The finding in SFO v ENRC was that criminal proceedings could not be in reasonable contemplation, and thereby documents created in the course of an investigation could not be protected by litigation privilege, unless the person carrying out the investigation appreciated at the time it was instigated that the investigation would unearth or be likely to unearth material which would mean that a prosecutor would stand a realistic chance of securing a conviction.

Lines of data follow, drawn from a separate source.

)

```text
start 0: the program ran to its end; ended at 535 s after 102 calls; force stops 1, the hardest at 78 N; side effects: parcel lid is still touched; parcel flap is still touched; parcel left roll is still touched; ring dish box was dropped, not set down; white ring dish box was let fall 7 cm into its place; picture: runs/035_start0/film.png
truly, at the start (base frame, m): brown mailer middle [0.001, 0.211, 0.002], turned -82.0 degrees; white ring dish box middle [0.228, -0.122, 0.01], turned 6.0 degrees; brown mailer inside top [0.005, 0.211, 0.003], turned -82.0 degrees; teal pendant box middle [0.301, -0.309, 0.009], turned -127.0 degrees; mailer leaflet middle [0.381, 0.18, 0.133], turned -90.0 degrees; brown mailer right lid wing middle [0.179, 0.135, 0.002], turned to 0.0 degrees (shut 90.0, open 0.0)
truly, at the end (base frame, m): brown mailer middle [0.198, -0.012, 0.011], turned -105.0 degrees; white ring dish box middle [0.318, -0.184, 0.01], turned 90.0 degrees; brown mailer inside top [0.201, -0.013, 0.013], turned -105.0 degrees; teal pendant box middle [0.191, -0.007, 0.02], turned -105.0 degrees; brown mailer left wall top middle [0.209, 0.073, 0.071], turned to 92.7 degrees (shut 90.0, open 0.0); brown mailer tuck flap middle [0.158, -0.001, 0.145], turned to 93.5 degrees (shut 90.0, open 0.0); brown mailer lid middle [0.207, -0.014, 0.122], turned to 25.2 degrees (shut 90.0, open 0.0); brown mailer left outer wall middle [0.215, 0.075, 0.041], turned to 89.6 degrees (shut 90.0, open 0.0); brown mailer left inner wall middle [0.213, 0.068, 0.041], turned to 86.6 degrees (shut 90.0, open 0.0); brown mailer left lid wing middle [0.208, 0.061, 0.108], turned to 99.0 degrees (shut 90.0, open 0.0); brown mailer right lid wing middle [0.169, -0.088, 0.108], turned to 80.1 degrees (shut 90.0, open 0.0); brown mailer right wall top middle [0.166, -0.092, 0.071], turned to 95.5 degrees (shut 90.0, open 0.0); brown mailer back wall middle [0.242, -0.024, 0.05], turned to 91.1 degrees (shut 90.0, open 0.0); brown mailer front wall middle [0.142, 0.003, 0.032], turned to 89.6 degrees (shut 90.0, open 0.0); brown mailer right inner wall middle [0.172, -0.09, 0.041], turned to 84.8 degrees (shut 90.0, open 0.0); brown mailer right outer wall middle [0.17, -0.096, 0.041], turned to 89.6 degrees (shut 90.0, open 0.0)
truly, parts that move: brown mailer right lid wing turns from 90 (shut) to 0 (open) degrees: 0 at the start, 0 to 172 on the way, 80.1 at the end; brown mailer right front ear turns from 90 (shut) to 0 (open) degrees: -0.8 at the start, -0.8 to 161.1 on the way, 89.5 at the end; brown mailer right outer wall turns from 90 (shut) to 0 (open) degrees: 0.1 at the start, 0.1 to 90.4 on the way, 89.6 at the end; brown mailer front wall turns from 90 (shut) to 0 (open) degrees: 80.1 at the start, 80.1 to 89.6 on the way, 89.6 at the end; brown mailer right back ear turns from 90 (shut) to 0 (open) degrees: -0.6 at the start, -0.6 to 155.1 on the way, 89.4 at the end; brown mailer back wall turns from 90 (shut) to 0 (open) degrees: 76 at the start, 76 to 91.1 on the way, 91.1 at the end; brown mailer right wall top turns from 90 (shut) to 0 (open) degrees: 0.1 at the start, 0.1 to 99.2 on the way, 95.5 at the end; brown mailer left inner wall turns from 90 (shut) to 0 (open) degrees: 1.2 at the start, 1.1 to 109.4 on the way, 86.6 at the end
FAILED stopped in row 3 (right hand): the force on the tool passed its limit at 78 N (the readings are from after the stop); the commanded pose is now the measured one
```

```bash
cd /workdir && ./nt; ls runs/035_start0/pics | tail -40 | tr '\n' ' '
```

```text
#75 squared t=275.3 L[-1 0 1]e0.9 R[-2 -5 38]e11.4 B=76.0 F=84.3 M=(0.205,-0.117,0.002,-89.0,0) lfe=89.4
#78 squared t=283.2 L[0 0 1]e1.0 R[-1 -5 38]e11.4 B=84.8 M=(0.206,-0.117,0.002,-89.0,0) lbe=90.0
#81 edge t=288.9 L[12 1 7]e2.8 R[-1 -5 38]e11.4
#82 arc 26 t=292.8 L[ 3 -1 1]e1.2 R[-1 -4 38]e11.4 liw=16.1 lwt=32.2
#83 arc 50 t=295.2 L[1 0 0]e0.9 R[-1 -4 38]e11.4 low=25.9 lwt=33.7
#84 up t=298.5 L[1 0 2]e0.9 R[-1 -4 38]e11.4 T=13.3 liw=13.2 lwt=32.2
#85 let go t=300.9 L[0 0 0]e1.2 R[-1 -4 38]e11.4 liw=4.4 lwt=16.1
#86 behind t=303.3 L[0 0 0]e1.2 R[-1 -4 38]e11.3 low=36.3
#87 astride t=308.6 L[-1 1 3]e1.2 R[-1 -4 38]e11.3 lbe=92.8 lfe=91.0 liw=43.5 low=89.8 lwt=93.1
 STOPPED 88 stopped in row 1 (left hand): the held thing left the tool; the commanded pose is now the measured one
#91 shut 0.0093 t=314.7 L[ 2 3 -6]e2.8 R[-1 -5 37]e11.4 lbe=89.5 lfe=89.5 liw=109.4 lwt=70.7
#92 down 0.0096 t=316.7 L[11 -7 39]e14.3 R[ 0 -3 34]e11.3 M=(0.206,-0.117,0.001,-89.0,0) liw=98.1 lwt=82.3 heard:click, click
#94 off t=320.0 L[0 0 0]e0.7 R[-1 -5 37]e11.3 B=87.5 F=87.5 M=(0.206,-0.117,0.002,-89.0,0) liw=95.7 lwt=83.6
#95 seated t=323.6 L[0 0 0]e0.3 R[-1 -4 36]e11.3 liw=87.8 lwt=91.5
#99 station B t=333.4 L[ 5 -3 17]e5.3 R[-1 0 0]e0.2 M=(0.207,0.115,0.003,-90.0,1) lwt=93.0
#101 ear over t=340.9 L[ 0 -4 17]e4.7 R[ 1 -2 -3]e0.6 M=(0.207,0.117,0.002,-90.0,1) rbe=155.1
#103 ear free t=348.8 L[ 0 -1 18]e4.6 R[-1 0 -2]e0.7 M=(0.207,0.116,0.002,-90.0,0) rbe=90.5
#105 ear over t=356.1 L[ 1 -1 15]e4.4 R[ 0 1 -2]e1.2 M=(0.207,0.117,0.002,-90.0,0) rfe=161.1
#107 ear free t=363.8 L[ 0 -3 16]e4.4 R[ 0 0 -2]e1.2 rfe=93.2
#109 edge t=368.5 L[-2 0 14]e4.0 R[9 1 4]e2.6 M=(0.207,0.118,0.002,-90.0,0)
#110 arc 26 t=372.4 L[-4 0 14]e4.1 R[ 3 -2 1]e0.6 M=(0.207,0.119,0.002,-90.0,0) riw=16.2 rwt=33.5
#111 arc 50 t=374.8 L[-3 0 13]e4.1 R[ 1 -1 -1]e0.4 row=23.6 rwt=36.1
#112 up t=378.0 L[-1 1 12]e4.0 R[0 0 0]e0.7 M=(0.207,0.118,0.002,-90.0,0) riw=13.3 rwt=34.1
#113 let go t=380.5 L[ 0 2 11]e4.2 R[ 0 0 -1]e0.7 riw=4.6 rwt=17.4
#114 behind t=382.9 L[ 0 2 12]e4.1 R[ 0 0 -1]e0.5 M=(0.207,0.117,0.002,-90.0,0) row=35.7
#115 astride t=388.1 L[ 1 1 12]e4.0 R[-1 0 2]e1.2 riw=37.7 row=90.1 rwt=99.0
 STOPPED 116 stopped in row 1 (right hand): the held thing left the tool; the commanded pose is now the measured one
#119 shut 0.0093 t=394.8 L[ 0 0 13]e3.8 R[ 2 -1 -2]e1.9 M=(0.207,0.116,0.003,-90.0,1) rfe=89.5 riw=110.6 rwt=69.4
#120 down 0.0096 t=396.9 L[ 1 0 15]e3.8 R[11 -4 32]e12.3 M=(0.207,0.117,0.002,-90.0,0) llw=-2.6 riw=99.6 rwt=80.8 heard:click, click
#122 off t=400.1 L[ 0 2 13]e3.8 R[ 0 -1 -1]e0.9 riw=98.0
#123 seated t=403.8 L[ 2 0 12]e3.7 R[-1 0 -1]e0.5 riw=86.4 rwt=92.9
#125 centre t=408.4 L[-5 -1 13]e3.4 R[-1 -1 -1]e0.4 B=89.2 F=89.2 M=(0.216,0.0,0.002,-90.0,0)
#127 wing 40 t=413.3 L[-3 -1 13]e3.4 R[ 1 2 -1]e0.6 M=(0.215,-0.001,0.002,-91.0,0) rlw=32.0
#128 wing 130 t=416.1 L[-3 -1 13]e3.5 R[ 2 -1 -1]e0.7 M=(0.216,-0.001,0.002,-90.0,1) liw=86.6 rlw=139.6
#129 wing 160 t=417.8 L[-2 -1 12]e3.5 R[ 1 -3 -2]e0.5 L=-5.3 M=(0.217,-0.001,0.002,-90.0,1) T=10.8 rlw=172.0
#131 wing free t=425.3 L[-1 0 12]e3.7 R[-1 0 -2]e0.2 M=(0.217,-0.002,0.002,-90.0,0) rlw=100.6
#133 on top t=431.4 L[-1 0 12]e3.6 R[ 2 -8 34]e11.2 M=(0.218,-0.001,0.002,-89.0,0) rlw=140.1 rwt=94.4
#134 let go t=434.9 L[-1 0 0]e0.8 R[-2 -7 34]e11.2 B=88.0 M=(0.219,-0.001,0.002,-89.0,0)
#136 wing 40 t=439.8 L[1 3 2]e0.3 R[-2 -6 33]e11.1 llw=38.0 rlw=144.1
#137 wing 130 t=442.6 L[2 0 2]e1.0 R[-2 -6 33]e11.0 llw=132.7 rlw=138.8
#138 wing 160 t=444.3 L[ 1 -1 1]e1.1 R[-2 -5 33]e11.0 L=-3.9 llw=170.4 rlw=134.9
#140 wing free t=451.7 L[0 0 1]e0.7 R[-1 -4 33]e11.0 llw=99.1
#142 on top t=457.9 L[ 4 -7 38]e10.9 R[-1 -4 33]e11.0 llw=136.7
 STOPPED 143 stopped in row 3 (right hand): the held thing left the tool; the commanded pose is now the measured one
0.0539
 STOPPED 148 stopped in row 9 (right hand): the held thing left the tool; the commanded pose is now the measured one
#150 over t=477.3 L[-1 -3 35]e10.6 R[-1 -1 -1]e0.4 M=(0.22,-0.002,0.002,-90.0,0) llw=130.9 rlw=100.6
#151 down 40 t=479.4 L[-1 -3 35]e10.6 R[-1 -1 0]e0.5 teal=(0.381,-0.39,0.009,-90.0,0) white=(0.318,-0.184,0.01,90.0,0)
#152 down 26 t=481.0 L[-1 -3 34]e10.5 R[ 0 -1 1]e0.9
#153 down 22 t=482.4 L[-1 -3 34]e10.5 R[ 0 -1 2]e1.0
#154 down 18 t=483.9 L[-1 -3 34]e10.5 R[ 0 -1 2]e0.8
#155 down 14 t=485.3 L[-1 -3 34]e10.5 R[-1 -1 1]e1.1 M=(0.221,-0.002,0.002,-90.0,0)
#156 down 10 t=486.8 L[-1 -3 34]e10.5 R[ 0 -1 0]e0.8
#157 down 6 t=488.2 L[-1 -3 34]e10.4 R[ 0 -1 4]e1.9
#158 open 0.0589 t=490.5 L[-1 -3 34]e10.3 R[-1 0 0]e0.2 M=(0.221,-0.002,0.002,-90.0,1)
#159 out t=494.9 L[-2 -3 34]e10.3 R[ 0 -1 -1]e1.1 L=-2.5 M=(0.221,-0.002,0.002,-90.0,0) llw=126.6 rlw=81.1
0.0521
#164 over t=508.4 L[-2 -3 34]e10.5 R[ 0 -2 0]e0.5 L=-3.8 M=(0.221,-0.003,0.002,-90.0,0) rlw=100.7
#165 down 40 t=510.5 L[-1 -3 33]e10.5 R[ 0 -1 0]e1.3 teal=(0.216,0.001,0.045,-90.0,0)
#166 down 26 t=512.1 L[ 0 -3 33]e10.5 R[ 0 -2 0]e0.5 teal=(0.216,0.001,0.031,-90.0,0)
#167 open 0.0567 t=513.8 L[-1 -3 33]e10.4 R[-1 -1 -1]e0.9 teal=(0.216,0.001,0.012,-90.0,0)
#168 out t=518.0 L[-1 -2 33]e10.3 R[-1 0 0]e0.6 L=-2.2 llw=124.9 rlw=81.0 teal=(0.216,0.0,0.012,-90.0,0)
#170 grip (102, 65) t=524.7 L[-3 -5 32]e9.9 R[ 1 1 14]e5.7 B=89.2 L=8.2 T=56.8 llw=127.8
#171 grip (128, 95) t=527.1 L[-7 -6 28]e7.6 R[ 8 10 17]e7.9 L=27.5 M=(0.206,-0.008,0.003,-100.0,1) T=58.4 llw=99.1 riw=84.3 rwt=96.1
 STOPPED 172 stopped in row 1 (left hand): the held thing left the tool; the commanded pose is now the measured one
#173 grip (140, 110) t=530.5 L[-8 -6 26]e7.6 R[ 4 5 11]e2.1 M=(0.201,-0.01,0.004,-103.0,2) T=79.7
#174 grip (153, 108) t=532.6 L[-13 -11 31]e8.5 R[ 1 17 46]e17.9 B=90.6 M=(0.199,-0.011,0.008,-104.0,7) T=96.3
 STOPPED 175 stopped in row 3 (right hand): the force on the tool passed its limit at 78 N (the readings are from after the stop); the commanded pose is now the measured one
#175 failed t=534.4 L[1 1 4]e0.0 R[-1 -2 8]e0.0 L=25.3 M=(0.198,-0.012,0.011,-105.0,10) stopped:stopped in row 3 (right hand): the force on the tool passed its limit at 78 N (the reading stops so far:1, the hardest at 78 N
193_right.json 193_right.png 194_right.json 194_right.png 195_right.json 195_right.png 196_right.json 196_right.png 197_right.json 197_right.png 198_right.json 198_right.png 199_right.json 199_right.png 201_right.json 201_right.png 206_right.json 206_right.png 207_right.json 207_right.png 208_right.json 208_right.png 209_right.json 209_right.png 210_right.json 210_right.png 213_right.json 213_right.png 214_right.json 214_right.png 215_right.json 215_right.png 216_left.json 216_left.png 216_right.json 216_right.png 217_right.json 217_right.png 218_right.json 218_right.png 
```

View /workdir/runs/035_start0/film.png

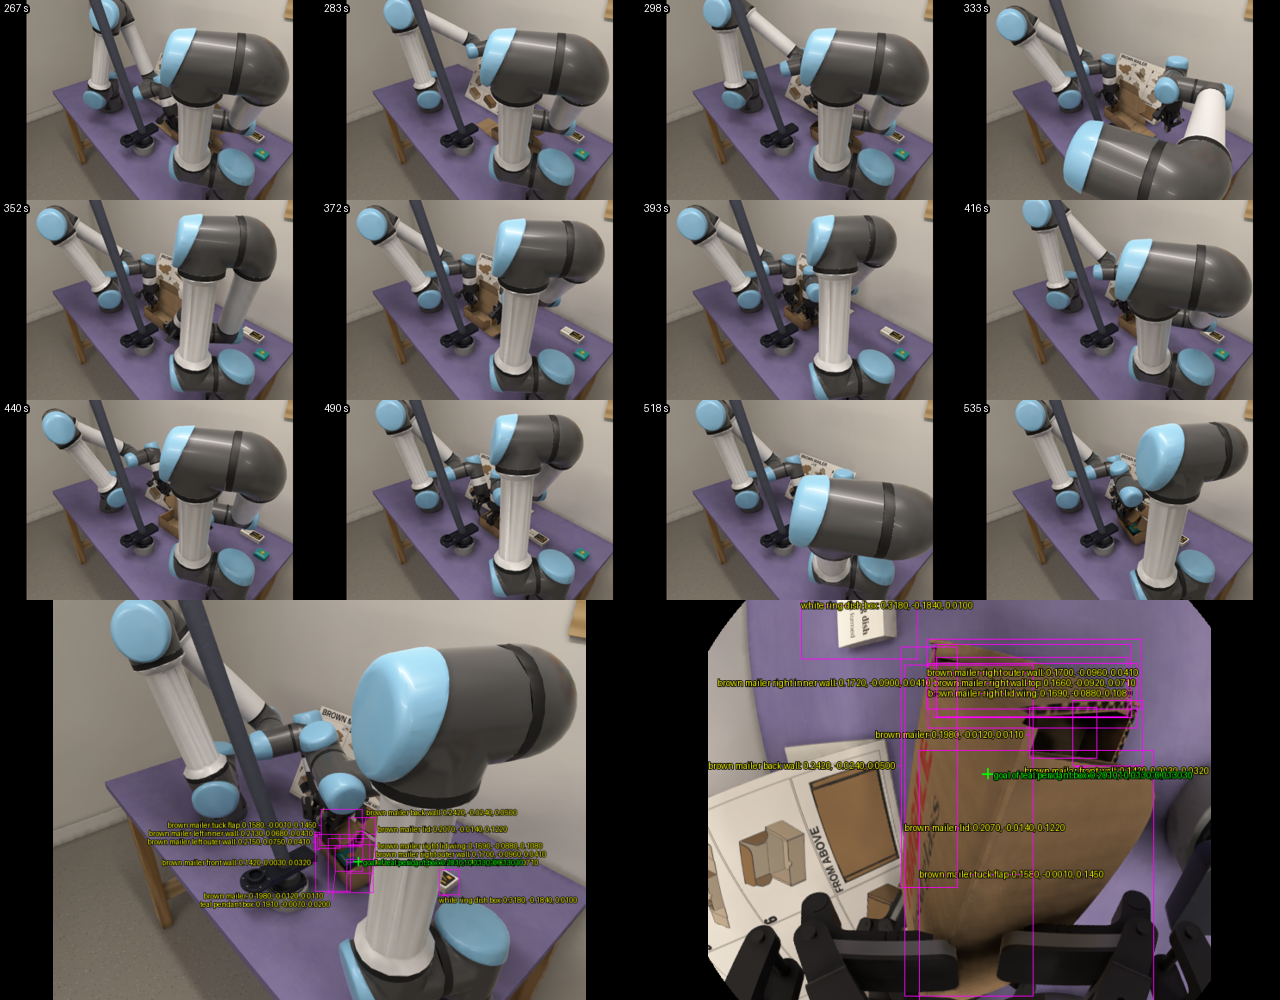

Here, in a particularly tragic case involving a fatal accident at a waste and recycling plant, the company operating the plant called in solicitors in the immediate aftermath of the accident to interview witnesses, including the manager with responsibility for health & safety at the plant. The Health & Safety Executive (“HSE”) later decided to prosecute the health & safety manager, and sought disclosure of the statement that the manager had given to those solicitors immediately after the accident, as it was believed he had made compromising admissions in that statement. The manager sought to argue that the statement was protected by litigation privilege.

The Court of Appeal held that there could be no question of litigation privilege applying to the statement as, at the time the manager gave it to the company’s solicitors, there was no evidence that the company realistically expected the HSE to bring a criminal prosecution. Had litigation privilege applied, it would have been the company’s to assert in any event (as it had instructed the solicitors) rather than the manager’s.

Comment

For now, there remains a real difference in the potential applicability of litigation privilege to documents produced in the course of investigations depending on whether that investigation is into civil or criminal matters. Those setting up investigations into potentially criminal behaviour or actions need to give careful thought before doing so, and, if they decide to proceed, whether to seek to limit the documentation produced in the course of that investigation.

Whether that position will change or not will depend on the Court of Appeal, who are due to hear the appeal in SFO v ENRC in July, with the Judgment likely to follow later in the year. The Court of Appeal’s decision in Jukes does give an initial indication that they may not be inclined to interfere with Mrs Justice Andrews’ findings.